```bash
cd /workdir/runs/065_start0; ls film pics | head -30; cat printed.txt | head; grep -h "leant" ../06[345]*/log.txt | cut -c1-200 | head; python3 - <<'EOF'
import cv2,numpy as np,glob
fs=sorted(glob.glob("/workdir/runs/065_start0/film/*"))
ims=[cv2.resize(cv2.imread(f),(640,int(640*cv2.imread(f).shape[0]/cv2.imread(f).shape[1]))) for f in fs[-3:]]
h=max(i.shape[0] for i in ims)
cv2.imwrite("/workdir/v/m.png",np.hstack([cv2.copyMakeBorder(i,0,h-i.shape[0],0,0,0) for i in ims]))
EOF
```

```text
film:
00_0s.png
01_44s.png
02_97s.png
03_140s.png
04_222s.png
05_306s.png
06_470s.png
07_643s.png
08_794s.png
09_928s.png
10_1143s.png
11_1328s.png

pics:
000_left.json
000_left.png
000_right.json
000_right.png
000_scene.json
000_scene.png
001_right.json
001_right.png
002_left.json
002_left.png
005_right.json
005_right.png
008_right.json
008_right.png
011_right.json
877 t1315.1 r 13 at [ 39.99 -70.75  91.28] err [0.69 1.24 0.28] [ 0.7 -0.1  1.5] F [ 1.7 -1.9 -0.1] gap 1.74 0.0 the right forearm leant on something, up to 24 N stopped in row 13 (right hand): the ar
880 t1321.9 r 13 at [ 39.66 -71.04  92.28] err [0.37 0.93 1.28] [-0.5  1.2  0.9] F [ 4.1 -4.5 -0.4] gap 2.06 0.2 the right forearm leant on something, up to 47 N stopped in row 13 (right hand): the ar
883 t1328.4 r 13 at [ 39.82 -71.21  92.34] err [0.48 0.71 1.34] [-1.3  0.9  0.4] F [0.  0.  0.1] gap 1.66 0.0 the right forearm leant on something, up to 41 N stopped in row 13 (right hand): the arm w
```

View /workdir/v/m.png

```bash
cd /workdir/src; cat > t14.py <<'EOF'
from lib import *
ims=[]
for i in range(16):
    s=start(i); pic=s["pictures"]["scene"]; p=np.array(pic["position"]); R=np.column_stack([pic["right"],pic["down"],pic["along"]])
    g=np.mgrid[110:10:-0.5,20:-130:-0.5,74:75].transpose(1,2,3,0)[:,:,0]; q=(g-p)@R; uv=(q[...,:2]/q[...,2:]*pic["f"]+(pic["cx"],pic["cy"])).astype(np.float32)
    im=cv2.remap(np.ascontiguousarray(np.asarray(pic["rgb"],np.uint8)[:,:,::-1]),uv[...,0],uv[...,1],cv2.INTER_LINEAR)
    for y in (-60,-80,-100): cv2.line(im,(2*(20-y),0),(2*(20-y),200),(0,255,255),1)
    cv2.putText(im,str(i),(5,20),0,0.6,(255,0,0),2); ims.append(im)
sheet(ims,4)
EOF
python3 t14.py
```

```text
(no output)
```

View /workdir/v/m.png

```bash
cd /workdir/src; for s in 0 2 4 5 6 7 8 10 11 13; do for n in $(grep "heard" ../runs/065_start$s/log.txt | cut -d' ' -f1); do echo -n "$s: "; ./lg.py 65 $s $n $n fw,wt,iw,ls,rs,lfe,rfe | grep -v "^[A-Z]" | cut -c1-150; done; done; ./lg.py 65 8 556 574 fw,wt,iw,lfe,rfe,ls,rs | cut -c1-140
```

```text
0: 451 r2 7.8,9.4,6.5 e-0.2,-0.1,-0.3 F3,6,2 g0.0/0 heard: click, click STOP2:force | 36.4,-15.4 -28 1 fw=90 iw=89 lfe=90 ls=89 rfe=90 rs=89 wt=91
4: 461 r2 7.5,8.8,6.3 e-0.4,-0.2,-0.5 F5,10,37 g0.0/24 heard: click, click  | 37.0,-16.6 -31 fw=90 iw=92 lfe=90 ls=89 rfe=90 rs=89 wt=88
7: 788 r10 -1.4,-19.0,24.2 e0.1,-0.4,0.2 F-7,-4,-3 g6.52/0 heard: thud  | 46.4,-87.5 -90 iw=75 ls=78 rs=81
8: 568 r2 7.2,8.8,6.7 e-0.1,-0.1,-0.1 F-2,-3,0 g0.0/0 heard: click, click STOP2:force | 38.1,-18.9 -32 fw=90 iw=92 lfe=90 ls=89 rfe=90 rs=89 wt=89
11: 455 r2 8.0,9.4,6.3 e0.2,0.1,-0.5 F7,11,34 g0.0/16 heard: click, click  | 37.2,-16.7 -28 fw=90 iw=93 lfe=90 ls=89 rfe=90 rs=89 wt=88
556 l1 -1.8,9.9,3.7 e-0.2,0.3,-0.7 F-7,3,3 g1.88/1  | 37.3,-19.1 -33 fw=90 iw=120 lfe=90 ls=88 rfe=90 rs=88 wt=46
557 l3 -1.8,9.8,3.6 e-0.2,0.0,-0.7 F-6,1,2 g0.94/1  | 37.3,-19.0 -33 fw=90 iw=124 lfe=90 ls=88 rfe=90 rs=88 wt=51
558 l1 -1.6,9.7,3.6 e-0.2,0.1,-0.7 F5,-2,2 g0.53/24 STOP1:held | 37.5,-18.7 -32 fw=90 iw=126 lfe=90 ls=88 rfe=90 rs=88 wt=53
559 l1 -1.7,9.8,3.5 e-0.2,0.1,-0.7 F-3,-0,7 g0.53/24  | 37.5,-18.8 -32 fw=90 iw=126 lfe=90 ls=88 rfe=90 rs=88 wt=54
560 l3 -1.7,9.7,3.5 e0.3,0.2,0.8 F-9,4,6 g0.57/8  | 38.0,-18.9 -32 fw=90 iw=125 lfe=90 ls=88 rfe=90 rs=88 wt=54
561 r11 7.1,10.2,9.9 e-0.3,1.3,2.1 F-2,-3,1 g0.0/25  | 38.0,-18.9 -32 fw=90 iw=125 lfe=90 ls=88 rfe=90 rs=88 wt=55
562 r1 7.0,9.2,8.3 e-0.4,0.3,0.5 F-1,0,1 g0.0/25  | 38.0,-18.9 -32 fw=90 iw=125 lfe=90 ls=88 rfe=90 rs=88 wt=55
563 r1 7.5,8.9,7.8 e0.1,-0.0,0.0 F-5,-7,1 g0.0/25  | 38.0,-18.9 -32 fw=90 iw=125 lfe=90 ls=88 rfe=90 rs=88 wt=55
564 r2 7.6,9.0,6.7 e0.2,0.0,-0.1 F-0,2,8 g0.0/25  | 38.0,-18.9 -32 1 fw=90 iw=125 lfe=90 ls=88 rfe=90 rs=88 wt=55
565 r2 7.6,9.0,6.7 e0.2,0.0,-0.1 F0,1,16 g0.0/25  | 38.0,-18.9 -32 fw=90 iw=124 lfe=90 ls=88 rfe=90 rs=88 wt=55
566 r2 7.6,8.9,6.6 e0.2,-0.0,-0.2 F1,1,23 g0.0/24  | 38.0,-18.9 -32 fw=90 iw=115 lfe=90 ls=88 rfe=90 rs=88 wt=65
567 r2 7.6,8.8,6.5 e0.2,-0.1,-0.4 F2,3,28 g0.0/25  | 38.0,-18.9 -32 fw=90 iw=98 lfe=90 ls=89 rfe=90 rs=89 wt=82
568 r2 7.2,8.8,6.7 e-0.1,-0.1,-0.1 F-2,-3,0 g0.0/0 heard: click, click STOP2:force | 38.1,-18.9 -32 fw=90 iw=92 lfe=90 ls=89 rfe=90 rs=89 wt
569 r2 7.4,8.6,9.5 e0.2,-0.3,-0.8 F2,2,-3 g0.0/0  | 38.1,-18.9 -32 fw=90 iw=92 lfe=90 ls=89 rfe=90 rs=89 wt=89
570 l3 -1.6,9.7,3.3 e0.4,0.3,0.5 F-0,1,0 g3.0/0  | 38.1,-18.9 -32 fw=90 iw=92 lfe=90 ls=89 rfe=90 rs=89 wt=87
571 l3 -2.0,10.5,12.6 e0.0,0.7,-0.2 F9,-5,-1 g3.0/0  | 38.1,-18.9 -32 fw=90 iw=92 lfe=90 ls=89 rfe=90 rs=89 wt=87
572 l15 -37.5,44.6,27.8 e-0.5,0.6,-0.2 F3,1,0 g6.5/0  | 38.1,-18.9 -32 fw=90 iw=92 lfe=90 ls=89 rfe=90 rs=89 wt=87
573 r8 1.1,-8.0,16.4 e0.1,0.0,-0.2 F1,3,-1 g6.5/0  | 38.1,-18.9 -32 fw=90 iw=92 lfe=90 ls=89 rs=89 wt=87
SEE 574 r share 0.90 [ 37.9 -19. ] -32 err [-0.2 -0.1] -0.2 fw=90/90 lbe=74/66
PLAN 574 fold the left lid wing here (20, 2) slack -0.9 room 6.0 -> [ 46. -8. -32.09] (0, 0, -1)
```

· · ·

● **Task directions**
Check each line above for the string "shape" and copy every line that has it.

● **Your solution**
ims=[cv2.resize(cv2.imread(f),(640,int(640*cv2.imread(f).shape[0]/cv2.imread(f).shape[1]))) for f in fs[-3:]]
h=max(i.shape[0] for i in ims)
cv2.imwrite("/workdir/v/m.png",np.hstack([cv2.copyMakeBorder(i,0,h-i.shape[0],0,0,0) for i in ims]))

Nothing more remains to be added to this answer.